✵52✵ | FİNAL

689 57 118
                                    

Haneul en on sırada oturmuş mahkemenin başlamasını beklemeye başlamıştı.

Ortalık çok sessizdi. Sağ tarafında Young Ae sol tarafında da Hyun Woo vardı. Arkalarında ise Hyun Woo ve Young Ae'nin ailesi. Basın dışarıda bekliyordu.

Ellerinde kameralar seri katil Jungkook'u bekliyorlardı.

Dışarıdan sesler yükselmeye başlamıştı. Belli ki Jungkook geliyordu. Ayaklanmıştı Haneul. Bir elini hızlanan kalbine götürmüştü.

İçeri hiren Jungkook gözlerini seyircilerin izleyeceği bölüme çevirdiğinde Haneul ile höz göze gelmişti ve kaşlarını çatmıştı.

Asla söz dinlemiyordu. Onun burada olmaması gerekirdi. Jungkook ona duruşmaya gitmemesini söylemişti ama dinlememişti işte.

Jungkook ortaya geçip hakime baktığında "Dava başlamıştır." sözüyle duruşunu dikleştirmişti.

...

Defalarca aynı soruları sormuşlardı Jungkook'a. Kaç kişiyi ölfürdün, neden ölfürdün, nasıl öldürdün. Tek tek açıklamıştı Jungkook. Tek bir yalan yoktu laflarında.

Birkaç cinayet hariç.

"Bunny girl kim?"

Jungkook durakdamış ve hakime bakmaya devam etmişti. Daatlerce düşünmüştü bunu hücresindeyken. Neler söyleyeceğini tek tek ayarlamıştı.

"Bir arkadaşımdı."

Adını sormuşlardı Jungkook'a. Onunla nerede tanıştıklarını. "İsmini ya da nerede olduğunu söylemeyeceğim. Tanınmayı hak etmiyor. Diyeceğim tek şey hayatta olmadığı." diyerek cevap vermişti."Bana karşı geldi ve ben de hayatına son verdim. İşimi tehlikeye atmıştı." diyerek sözlerine ekleme yapmıştı.

Dava bitmek üzereydi. Birkaç ufak soru daha ve final. "Yaptıklarından pişman mısın?"

Soğukkanlılıkla "Hayır." demişti Jungkook. Koca bir hayır ve hakimin çatılan kaşları...

Gereği düşünülmüştür sözleriyle herkes ayağa kalkmıştı. Oluşan büyük sessizliği hakiöin derin nefesi bozmuştu. Ardından kararı açıklamıştı.

"Elliden fazla kişinin ölmesinden sorumlu olan sanığın..."

Young Ae elini Haneul'ın sırtına yerleştirmişti destek olmak için. Verilecek karar ne olursa olsun beklediklerinden fazla olacağını düşünüyordu.

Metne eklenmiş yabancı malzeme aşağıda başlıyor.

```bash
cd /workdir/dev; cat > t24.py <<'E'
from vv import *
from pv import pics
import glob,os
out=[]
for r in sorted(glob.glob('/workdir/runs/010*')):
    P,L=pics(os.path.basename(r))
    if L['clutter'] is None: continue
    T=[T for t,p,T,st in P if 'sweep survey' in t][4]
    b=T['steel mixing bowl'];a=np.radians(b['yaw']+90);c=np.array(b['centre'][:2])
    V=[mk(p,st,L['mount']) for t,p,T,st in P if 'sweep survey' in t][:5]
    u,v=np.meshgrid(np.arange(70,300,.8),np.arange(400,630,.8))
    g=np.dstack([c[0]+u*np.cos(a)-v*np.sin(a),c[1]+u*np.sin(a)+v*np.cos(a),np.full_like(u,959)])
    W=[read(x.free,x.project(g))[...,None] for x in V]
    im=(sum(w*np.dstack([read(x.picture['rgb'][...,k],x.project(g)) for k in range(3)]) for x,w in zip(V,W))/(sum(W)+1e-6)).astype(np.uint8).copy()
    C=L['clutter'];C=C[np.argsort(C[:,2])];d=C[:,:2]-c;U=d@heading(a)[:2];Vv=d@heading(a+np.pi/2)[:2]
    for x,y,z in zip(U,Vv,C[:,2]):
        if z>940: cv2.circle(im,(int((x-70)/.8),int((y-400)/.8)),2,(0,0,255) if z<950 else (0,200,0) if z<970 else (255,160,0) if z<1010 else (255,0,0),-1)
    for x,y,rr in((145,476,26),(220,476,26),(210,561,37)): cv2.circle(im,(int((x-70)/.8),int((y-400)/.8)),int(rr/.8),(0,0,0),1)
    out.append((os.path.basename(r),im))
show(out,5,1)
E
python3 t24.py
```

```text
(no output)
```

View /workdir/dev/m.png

"...pişmanlığını belirtmemesinden ötürü velicek olan ağırlaştırılmış müebbet..."

Gözleri büyümüştü Haneul'ın. Orada geçen müebbet kelimesi hafifçe gülümsemesine neden olmuştu. Umutla dinliyordu hakimi.

"...yerine infazına karar verilmiştir."

Jungkook gözlerini kapatıp başını yere eğdğinde Haneul ayakta durabilmek için gereken gücü kendisinde bulamamıştı. O kalktığı yere düşerken  tokmak sesiyle derin bir nefes vermişti Jungkook. Ardından arkadan gelebilecek herhangi bir sesi duymamak için elleriyle kulaklarını kapatmıştı.

...

"Ölecek." demişti Haneul koridorda otururken. Gözlerinden yaşlar akmaz olmuştu ağlamaktan. Bir yanında kızarmış göleriyle Young Ae diğer yanında aynı şekilde HyunWoo. Çıt çıkmıyordu. Sadece Haneul'ın "Ölecek." sözleri vardı.

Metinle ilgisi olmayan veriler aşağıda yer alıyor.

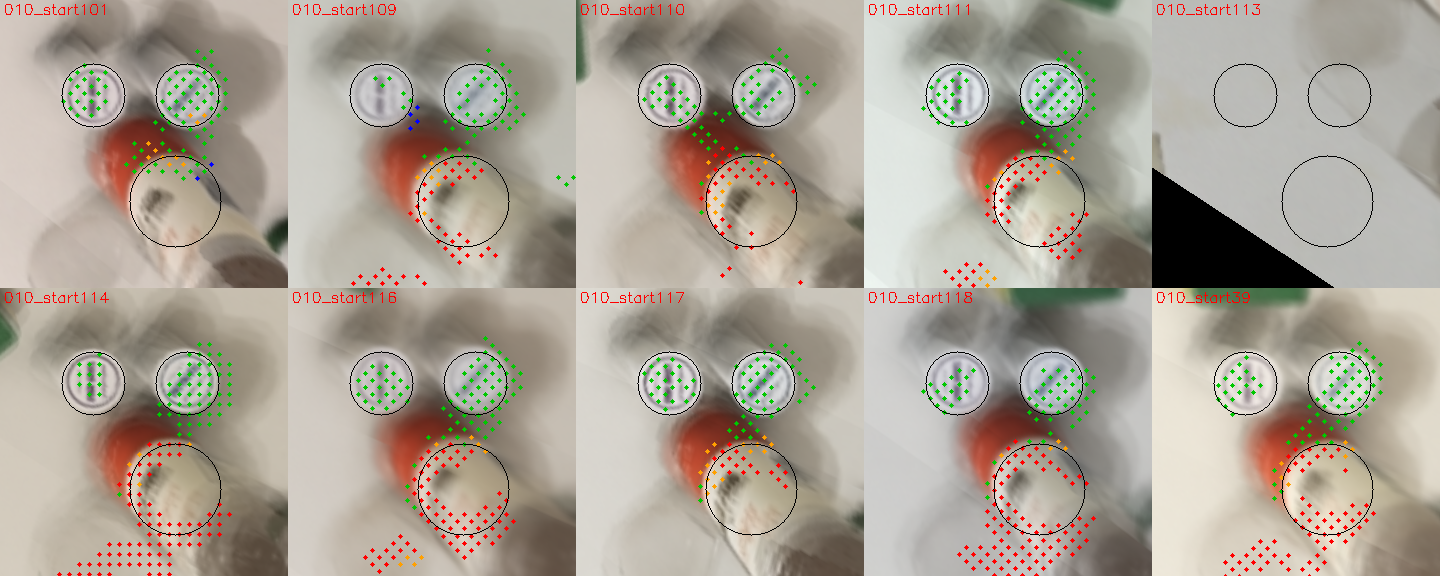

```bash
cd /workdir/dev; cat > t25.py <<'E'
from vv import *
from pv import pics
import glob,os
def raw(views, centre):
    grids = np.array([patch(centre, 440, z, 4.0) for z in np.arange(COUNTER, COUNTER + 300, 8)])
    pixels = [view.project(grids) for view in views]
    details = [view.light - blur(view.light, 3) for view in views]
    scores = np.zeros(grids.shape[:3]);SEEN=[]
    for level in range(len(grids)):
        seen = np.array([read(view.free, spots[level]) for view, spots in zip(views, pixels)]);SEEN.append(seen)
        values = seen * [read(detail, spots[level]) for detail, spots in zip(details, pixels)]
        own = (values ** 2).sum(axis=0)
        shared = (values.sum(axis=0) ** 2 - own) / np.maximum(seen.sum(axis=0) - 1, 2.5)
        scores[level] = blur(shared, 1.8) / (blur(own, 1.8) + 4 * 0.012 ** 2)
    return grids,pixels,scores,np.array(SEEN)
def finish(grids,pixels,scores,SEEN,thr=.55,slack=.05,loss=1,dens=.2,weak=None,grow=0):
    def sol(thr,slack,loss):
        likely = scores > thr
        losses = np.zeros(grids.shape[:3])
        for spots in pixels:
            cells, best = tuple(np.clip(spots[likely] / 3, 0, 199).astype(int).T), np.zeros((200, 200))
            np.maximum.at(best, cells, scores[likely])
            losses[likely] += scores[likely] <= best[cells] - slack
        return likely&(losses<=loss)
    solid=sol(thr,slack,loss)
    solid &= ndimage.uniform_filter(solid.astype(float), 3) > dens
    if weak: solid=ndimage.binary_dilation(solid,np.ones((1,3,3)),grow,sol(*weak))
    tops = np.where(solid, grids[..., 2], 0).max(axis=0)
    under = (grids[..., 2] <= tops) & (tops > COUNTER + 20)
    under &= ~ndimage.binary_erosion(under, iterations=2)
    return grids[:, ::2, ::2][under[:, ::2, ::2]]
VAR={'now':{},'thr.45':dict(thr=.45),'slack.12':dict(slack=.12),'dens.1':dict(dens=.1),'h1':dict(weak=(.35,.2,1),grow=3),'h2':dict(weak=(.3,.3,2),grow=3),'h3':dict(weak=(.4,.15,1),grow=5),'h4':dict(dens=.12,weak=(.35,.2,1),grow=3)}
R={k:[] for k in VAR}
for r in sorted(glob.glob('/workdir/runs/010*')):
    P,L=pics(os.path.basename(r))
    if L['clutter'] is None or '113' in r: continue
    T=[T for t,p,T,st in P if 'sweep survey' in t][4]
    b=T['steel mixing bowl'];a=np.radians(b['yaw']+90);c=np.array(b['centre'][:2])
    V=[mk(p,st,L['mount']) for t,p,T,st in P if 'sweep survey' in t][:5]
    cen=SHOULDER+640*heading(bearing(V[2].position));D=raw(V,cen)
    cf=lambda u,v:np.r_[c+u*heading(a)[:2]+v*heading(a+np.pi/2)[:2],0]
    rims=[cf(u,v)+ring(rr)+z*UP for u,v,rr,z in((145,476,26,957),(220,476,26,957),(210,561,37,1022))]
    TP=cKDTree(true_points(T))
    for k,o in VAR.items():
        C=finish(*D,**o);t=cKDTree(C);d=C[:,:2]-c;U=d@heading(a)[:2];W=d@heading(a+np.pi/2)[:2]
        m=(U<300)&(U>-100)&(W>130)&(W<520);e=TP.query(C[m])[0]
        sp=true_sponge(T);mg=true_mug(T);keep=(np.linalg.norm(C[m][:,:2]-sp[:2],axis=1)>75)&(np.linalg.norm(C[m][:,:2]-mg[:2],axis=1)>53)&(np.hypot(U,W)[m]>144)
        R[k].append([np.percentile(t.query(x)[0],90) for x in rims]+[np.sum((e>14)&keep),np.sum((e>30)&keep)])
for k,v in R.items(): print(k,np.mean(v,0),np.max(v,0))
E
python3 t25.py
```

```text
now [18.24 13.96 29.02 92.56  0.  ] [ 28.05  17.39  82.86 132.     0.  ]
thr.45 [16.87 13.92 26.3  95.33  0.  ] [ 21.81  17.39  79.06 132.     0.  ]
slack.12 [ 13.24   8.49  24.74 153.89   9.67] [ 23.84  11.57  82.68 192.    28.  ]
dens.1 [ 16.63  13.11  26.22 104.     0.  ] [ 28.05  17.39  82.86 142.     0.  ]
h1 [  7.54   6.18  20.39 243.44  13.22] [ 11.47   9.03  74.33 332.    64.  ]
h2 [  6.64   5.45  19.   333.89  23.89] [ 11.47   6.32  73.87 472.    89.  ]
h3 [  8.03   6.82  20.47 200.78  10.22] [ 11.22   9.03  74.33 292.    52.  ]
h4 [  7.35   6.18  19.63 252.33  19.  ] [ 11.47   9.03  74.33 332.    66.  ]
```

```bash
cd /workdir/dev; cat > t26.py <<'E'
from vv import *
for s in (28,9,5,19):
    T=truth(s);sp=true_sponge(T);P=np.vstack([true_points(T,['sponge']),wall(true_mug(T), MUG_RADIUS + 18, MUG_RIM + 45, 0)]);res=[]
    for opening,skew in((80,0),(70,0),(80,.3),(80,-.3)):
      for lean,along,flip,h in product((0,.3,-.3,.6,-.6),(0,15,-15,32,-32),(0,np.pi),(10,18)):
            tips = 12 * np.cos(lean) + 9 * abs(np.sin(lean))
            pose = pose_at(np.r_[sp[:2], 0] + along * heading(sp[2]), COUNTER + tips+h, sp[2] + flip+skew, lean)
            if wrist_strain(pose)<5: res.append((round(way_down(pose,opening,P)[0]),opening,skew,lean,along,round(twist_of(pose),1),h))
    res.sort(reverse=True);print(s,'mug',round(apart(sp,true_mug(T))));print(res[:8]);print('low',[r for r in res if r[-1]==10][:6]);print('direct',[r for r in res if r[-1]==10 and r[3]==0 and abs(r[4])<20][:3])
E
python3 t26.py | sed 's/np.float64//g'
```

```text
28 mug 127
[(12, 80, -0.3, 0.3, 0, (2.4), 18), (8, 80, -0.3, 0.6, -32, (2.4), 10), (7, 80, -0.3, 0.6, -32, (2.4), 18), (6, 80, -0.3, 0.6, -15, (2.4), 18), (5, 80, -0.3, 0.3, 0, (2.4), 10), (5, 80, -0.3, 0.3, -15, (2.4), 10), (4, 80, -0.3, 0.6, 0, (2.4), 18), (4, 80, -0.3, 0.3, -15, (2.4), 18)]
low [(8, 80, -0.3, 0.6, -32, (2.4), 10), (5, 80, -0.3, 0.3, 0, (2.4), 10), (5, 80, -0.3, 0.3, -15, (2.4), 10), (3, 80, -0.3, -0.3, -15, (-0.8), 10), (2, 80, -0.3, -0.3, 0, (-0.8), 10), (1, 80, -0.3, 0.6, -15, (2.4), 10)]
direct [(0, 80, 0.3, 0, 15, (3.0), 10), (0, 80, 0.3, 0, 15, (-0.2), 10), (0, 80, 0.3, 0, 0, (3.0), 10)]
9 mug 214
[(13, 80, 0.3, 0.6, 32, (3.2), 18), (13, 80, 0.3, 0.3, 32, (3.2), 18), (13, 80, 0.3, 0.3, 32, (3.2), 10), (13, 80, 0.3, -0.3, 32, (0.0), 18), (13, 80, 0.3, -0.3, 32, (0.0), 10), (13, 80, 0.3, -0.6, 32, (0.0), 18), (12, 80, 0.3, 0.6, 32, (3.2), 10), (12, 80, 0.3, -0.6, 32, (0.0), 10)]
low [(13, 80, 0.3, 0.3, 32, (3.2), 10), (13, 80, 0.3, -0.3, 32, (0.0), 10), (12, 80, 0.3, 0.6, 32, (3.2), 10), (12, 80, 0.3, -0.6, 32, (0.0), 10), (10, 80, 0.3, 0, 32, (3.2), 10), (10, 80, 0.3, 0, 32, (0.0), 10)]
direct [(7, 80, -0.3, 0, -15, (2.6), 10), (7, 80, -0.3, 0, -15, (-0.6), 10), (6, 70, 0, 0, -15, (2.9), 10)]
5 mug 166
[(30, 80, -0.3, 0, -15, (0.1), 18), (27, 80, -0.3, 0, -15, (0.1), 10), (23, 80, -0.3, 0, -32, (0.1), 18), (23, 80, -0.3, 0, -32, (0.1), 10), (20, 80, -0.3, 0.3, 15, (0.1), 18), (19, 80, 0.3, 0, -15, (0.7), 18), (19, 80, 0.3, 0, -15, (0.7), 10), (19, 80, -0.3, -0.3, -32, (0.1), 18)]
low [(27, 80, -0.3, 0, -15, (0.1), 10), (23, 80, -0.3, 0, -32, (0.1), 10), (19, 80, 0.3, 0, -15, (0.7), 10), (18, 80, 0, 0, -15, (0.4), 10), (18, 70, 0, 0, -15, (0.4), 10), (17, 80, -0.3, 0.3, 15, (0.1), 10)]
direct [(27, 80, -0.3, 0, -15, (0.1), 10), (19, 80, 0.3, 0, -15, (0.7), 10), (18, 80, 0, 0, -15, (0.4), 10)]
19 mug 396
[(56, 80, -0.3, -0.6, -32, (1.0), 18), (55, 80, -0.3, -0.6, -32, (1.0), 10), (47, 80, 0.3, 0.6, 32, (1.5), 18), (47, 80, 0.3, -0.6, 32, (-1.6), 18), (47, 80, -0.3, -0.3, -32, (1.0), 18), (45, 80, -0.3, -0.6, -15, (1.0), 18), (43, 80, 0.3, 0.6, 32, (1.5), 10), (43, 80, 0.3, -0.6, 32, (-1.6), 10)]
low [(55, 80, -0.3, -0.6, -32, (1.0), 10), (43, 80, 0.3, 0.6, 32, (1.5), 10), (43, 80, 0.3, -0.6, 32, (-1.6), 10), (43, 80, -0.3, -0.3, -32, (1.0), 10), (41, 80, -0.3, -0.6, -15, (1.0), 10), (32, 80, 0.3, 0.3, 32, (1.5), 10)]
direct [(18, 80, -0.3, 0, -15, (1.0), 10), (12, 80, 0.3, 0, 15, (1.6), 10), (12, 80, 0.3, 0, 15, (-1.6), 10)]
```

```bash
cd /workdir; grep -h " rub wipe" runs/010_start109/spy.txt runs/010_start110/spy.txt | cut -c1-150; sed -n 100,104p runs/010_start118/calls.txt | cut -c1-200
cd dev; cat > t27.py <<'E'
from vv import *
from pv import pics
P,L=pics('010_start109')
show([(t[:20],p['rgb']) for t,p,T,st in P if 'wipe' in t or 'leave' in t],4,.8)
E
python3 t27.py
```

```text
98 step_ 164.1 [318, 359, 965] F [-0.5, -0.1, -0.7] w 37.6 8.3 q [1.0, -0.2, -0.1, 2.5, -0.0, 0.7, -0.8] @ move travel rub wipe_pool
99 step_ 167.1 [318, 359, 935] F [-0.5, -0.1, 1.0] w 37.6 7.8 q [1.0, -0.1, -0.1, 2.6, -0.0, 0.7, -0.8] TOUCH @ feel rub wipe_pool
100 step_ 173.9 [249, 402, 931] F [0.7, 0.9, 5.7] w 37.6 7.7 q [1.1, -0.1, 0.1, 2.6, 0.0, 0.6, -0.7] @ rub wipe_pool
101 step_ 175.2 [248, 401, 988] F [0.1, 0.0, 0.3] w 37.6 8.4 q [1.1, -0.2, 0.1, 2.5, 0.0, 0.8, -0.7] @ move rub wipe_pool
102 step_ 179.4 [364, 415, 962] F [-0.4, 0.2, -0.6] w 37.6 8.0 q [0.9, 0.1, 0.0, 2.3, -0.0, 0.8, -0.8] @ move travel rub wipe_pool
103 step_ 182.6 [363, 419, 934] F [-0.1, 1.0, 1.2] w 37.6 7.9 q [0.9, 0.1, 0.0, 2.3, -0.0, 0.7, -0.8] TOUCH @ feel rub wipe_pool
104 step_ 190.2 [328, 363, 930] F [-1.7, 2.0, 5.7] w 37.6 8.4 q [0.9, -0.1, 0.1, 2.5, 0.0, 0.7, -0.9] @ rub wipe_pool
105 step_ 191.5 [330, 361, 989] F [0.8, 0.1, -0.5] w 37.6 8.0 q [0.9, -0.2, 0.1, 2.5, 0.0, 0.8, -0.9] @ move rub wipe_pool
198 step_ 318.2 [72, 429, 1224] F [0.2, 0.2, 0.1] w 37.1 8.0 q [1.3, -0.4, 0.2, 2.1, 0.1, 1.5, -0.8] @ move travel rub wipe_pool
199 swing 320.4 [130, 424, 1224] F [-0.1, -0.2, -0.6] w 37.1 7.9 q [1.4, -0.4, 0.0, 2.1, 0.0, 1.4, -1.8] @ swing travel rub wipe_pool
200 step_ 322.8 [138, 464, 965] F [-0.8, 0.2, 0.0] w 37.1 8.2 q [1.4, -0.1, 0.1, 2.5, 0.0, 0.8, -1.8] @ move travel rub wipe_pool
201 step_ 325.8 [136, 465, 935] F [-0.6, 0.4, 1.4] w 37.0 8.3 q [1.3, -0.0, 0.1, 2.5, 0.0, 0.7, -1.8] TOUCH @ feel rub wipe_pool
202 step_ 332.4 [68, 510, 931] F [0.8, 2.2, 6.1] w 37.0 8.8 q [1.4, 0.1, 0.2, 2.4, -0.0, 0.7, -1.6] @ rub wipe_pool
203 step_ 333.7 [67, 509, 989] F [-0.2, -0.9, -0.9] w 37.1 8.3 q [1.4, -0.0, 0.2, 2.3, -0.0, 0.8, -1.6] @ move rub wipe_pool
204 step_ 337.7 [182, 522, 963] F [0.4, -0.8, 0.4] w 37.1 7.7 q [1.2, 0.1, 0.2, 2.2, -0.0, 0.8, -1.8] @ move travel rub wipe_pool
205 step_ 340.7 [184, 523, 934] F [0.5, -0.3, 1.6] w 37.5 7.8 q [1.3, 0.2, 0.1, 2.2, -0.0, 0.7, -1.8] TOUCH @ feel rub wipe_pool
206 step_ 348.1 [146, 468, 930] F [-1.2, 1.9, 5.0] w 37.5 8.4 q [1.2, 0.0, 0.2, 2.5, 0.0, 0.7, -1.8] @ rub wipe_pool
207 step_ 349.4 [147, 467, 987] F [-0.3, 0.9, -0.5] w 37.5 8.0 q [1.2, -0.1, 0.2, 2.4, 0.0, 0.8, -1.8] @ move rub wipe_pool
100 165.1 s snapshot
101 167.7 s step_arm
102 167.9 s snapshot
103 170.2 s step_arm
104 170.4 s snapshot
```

Aileleri onları geride bırakıp gitmişlerdi. Haneul'ı onlar da teselli etmeye çalışmışlardı ama faydasızdı.

Birkaç saat vardı Jungkook'un infazına. Geciktirmek istememişlerdi. Jungkook gibi birinin kaçma ihtimalini göz önünde bulundurduklarında en kısa dürede yapılması gerektiğini düşünmüşlerdi.

Jungkook elleri kelepçeli bir şekilde oturuyordu. İnfaz saatini öğrenmişti. Birkaç saat sonra hayatı son bulacaktı

Haneul'a hayatına devam et demişti. Derin bir nefes almış ve tanrıya dua etmeye başlamıştı. O yokken Haneul'ı koruması için. O yokken karşısına düzgün insanları çıkartması için.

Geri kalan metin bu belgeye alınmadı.